Consumer hardware reality: No single consumer GPU can run GLM-5.2. A single RTX 4090 (24 GB) or even an M4 Max (128 GB unified memory) is insufficient. To run this model locally, you need multi-GPU setups. A practical configuration is 4x RTX 4090s in a single system, which gives you 96 GB total — enough for Q2_K with careful memory management. For Q4_K_M, you need 8x RTX 4090s or professional hardware like 2x A100 80GB or 4x A6000.

Expected performance: With 4x RTX 4090s using Q2_K quantization, expect 2-5 tokens per second on long contexts. With 8x RTX 4090s at Q4_K_M, expect 5-10 tokens per second. These numbers vary significantly based on context length and the reasoning effort setting.

Ollama is the quickest way to get started. The model is available on HuggingFace as zai-org/GLM-5.2 and can be pulled into Ollama with a custom Modelfile. For production deployments, use llama.cpp or vLLM with tensor parallelism across multiple GPUs.

Best quantization for most users: Q4_K_M if you have the hardware. It offers the best balance of quality and efficiency for coding and reasoning tasks. Drop to Q3_K_M only if you are VRAM-constrained and need the model to fit on fewer cards.

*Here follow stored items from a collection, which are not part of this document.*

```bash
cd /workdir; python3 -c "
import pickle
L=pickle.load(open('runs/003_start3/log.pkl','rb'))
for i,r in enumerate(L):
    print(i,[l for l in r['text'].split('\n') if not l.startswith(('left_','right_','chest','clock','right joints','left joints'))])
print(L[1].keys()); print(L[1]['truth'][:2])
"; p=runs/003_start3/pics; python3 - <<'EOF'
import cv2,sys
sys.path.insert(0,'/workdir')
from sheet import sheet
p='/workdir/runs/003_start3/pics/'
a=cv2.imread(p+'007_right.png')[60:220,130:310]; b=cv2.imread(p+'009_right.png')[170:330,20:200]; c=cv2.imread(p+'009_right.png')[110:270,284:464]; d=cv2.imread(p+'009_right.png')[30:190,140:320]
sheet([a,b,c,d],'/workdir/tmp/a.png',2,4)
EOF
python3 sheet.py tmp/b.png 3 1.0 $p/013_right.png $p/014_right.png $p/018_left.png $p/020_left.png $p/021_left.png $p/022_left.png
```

GLM-5.2 vs DeepSeek-V4-Pro: Both are MoE models with similar active parameter counts. DeepSeek-V4-Pro is strong on general reasoning but GLM-5.2 leads on long-horizon coding benchmarks: 62.1 vs 55.4 on SWE-bench Pro, and 81.0 vs 64 on Terminal-Bench 2.1. If your workload is sustained coding sessions or agentic tasks, GLM-5.2 is the better choice. DeepSeek-V4-Pro may edge ahead on some reasoning benchmarks, but the gap is narrow.

GLM-5.2 vs Qwen3.7-Max: Qwen3.7-Max is a dense model with different scaling characteristics. GLM-5.2 beats it on SWE-bench Pro (62.1 vs 60.6), AIME 2026 (99.2 vs 97), and Terminal-Bench 2.1 (81.0 vs 75). Qwen3.7-Max has stronger performance on HMMT Feb. 2026 (97.1 vs 92.5), so for pure math competition problems, it may be preferable. For coding and agentic work, GLM-5.2 is the stronger model. Qwen3.7-Max also requires significantly more VRAM for its dense architecture, making GLM-5.2 more efficient per parameter.

Choose GLM-5.2 when you need sustained long-context performance for coding agents, multi-file refactoring, or project-scale reasoning. Choose alternatives if you are VRAM-constrained below 160 GB or if your workload is primarily short-form chat where the 1M context is unnecessary.